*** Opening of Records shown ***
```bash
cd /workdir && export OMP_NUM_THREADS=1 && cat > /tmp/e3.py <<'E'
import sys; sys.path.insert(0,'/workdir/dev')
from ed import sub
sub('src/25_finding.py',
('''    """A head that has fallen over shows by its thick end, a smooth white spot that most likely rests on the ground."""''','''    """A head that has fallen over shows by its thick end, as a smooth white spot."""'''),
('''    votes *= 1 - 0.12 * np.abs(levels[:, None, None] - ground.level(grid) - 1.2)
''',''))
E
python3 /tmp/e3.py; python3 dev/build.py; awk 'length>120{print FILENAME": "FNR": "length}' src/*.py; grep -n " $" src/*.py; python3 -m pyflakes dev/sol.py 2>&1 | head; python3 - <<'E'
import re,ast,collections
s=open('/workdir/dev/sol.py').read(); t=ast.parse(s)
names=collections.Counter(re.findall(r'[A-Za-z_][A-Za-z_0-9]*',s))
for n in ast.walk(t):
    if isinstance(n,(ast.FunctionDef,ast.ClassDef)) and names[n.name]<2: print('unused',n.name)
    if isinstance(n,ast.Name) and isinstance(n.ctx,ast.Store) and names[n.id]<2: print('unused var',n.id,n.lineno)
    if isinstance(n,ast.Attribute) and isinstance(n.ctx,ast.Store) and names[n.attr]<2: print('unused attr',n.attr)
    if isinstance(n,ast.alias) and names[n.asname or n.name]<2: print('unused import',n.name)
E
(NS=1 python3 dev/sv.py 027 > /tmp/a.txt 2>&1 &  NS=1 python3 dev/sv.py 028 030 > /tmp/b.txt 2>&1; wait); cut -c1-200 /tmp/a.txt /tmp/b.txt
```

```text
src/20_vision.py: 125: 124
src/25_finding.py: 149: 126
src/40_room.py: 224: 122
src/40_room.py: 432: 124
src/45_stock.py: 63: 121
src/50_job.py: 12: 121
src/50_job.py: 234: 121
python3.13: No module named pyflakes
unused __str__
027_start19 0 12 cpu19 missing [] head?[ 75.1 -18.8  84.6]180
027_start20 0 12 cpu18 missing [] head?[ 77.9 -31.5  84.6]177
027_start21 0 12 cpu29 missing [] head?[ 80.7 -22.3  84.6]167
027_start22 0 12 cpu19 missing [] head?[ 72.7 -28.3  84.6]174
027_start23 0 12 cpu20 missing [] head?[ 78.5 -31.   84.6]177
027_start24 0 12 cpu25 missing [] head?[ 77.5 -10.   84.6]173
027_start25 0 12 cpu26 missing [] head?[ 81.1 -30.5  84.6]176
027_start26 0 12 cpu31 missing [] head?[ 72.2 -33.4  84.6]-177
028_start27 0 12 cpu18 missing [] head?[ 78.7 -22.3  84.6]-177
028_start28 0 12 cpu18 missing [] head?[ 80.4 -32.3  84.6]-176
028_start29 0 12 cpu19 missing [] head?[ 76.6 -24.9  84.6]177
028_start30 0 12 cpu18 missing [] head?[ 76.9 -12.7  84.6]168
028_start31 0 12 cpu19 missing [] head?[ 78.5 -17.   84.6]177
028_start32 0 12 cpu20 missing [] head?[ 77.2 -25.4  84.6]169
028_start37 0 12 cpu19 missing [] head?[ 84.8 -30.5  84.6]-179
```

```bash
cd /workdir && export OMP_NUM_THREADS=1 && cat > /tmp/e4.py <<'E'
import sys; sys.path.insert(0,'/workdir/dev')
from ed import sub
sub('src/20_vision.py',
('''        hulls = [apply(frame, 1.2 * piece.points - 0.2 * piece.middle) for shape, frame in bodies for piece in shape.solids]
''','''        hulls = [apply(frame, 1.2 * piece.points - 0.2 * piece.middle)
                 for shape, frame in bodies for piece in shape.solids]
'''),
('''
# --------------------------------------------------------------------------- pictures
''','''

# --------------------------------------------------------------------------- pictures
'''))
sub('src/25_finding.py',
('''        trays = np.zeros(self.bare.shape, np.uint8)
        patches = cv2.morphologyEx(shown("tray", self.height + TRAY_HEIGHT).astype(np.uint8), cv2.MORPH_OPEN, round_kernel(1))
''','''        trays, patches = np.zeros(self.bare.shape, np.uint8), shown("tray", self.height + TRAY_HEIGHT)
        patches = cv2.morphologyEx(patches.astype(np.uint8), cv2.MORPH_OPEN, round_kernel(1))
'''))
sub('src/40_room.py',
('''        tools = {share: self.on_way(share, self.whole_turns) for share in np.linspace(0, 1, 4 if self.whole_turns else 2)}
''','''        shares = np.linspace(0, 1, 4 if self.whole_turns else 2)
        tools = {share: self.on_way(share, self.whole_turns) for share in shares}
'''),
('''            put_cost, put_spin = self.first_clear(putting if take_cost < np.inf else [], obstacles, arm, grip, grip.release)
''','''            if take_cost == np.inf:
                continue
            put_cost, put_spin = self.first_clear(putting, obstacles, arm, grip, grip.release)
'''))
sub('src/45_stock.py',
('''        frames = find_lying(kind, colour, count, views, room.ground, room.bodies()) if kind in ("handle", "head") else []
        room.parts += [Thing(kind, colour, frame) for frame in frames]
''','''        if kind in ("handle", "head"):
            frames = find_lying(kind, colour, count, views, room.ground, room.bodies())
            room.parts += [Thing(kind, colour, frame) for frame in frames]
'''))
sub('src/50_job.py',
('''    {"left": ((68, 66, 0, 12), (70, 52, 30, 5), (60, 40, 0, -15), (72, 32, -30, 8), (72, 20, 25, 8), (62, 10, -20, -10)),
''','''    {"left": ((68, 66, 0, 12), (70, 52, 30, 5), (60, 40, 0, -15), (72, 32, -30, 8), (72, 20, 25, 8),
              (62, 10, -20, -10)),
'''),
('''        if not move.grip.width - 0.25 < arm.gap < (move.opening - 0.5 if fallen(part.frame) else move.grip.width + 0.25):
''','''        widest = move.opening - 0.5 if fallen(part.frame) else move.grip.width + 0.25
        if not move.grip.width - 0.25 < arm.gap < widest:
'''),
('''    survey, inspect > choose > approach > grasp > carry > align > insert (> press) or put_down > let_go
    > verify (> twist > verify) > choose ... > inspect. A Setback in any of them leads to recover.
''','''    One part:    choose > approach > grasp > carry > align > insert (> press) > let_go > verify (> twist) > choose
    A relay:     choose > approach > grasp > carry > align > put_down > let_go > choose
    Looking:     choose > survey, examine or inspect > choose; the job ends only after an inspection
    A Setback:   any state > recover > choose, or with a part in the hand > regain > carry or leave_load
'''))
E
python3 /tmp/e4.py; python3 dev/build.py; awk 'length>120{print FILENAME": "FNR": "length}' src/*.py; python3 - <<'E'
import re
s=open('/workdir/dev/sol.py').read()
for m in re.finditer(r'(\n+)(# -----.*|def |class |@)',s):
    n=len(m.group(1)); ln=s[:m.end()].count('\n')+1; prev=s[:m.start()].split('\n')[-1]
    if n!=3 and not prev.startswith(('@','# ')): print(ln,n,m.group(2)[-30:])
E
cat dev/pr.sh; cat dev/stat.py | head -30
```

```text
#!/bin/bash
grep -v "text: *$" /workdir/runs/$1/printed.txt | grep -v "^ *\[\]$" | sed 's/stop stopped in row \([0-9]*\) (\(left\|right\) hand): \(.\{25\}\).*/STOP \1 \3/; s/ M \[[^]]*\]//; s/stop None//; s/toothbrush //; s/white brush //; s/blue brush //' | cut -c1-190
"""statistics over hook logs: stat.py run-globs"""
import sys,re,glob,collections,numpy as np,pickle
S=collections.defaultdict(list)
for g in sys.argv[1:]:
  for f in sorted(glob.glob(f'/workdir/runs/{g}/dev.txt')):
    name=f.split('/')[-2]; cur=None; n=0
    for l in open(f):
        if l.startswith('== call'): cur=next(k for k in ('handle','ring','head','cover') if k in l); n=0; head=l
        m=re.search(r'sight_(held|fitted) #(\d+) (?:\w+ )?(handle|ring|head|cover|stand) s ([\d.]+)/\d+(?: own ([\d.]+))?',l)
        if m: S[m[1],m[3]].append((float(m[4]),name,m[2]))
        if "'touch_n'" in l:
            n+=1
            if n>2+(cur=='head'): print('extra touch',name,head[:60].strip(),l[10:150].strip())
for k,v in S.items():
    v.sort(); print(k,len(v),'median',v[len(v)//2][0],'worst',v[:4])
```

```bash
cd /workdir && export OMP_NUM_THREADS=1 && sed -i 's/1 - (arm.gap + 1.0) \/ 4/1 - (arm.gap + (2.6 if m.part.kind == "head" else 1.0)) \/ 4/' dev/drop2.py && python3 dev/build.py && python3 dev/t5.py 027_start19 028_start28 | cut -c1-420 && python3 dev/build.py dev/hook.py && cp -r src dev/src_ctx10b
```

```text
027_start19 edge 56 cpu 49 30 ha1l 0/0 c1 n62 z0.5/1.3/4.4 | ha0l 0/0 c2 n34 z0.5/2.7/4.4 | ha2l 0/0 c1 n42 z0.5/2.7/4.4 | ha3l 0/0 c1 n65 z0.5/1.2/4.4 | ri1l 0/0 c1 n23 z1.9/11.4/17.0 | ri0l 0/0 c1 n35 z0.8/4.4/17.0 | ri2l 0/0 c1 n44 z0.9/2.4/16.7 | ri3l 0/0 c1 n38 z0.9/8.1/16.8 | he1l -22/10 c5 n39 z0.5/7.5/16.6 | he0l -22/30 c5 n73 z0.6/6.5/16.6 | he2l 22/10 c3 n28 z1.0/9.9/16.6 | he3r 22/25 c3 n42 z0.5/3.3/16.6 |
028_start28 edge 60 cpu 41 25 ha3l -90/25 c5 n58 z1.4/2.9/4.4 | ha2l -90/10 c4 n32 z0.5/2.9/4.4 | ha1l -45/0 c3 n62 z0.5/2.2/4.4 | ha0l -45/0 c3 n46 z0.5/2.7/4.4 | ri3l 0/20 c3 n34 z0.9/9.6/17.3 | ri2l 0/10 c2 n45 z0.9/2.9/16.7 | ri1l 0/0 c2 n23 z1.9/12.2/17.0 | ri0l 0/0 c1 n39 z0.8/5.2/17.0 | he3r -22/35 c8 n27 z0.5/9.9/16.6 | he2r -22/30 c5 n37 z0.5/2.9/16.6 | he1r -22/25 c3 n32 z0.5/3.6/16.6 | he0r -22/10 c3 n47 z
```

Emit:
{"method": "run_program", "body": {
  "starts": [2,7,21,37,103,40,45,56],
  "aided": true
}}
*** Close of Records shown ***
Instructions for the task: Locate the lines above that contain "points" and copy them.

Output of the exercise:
('''        hulls = [apply(frame, 1.2 * piece.points - 0.2 * piece.middle) for shape, frame in bodies for piece in shape.solids]
''','''        hulls = [apply(frame, 1.2 * piece.points - 0.2 * piece.middle)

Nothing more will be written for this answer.